PUBLIC RELATIONS
Pitching to Win
Writing a Winning Pitch
Pitching: How to Find Reporters & Become Their Go-To Source
Why This Matters
Even the best story idea will fall flat if it’s buried in a long, confusing, or irrelevant pitch. Reporters are busy — you get one shot to grab their attention and offer value fast.
Founder's Point of View
Your email is one of hundreds a journalist receives daily. A strong subject line, clear hook, and tailored message are your ticket to rising above the noise.
Overview
An effective pitch follows the same principles as good journalism: clarity, brevity, and relevance. Structure your pitch as:
- Subject line – compelling, specific, and newsy (not promotional)

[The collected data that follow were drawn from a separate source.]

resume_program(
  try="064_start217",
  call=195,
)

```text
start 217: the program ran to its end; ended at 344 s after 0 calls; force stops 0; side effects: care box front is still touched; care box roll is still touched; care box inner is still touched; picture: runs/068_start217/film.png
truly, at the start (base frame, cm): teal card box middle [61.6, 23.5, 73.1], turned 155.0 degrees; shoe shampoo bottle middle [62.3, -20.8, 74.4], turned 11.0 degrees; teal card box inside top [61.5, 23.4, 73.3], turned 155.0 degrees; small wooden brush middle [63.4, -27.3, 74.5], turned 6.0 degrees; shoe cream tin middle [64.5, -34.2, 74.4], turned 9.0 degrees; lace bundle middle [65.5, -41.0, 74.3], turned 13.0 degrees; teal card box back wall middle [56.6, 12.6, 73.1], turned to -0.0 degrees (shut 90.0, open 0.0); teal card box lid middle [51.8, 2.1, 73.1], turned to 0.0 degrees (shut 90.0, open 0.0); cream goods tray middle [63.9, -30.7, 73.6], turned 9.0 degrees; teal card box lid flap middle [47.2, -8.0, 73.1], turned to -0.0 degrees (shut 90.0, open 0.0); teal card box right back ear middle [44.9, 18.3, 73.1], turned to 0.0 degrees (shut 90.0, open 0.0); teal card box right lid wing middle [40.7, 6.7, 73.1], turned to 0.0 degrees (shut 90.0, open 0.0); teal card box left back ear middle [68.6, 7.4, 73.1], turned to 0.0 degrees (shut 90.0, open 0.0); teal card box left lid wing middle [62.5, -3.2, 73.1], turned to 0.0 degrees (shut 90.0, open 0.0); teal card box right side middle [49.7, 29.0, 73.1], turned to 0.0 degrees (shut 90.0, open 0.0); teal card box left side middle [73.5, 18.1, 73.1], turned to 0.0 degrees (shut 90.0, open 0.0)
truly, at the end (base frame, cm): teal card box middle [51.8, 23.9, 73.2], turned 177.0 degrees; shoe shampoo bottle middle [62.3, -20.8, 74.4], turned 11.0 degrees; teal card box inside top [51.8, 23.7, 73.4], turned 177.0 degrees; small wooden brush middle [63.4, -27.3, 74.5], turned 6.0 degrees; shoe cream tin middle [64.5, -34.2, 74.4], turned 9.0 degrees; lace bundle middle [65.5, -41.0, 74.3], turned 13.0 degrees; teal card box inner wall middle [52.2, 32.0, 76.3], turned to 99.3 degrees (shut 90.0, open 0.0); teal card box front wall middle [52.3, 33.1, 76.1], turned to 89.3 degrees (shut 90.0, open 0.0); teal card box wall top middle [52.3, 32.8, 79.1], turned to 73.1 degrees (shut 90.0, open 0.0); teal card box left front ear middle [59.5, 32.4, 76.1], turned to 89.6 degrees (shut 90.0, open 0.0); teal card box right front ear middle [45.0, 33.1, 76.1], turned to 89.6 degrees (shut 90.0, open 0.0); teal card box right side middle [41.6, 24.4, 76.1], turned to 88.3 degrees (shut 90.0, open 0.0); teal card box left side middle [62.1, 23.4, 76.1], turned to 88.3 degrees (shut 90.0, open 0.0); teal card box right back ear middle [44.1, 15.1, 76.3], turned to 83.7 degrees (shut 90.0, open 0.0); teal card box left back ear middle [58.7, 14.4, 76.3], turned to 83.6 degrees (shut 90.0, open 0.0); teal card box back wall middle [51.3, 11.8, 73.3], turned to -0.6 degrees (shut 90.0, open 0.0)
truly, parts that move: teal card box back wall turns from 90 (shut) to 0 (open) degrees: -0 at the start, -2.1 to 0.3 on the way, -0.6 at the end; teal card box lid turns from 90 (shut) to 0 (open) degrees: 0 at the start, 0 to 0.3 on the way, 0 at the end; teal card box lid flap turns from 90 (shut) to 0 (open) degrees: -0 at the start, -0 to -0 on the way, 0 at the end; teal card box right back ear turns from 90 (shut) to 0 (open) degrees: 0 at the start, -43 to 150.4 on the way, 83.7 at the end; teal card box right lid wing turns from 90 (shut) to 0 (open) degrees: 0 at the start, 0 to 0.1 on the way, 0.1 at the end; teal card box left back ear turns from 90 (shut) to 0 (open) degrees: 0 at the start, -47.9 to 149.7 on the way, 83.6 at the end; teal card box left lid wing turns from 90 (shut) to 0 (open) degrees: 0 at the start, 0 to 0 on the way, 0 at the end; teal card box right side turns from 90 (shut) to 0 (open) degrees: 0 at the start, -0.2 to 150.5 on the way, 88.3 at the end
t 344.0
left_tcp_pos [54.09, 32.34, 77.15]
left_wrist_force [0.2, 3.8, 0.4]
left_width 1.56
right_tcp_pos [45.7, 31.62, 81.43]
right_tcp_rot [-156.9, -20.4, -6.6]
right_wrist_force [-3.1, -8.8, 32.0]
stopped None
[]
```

- Lead sentence – get straight to your news; don’t bury the story
- Body – 2–3 short paragraphs with context, data, or quotes
- CTA – clear next step (e.g., offer an interview, share embargoed data, provide visuals)
Avoid fluff, jargon, or unnecessary backstory. Reporters don’t need your entire company history — just a clear reason why your story matters to their audience now.
And remember: email isn’t your only option. Some reporters are highly active on Twitter/X, Instagram, or LinkedIn and welcome professional outreach there. Others may even prefer a quick phone call or text — especially if you’ve worked together before. Always check their preferences (many list them on Twitter bios or MuckRack profiles) and respect boundaries, but don’t assume email is the only channel.
Key Actions to Take
- Write a compelling subject line that signals value or urgency
- Start with your news in the first sentence—don’t bury the lead
- Personalize the pitch to the reporter’s beat
- Offer assets (quotes, data, images) and a clear call to action
- Keep it brief—aim for under 200 words
Metrics
Pitch open rates (subject line effectiveness)
Response rates (engagement with message)
Coverage conversion rate (pitches that led to stories)
Examples
A founder uses a subject line like “Exclusive: Survey shows 70% of Gen Z ditching email—want the first look?”, landing in TechCrunch
A SaaS company keeps a product update pitch to three sentences, offering a quick demo and landing in an industry trade publication
A wellness brand shares a seasonal story angle tied to New Year’s resolutions in under 200 words, securing lifestyle coverage
Tools
Pitch writing & editing: Grammarly, Hemingway App (free/paid)
Pitch testing & outreach: Mixmax, Yesware, HubSpot (paid) + Gmail with mail merge extensions (free)
Multi-channel engagement: LinkedIn InMail, Twitter/X lists (paid/free) + native social messaging (free)
Tracking results: Streak CRM, Airtable (paid/free) + Google Sheets (free)
Optional Assets
- Pitch Email Template Library
- Sample Pitches (good vs. bad comparison)
- Pitch Writing Worksheet (fill-in-the-blanks for fast drafting)
Pro Tips
Think like a headline writer: if your subject line wouldn’t make a news title, rework it.
Test your subject lines the way you’d test ad copy. Run A/B tests using a mail merge tool (e.g., Mixmax, Streak) and track open rates to see which framing resonates most with journalists.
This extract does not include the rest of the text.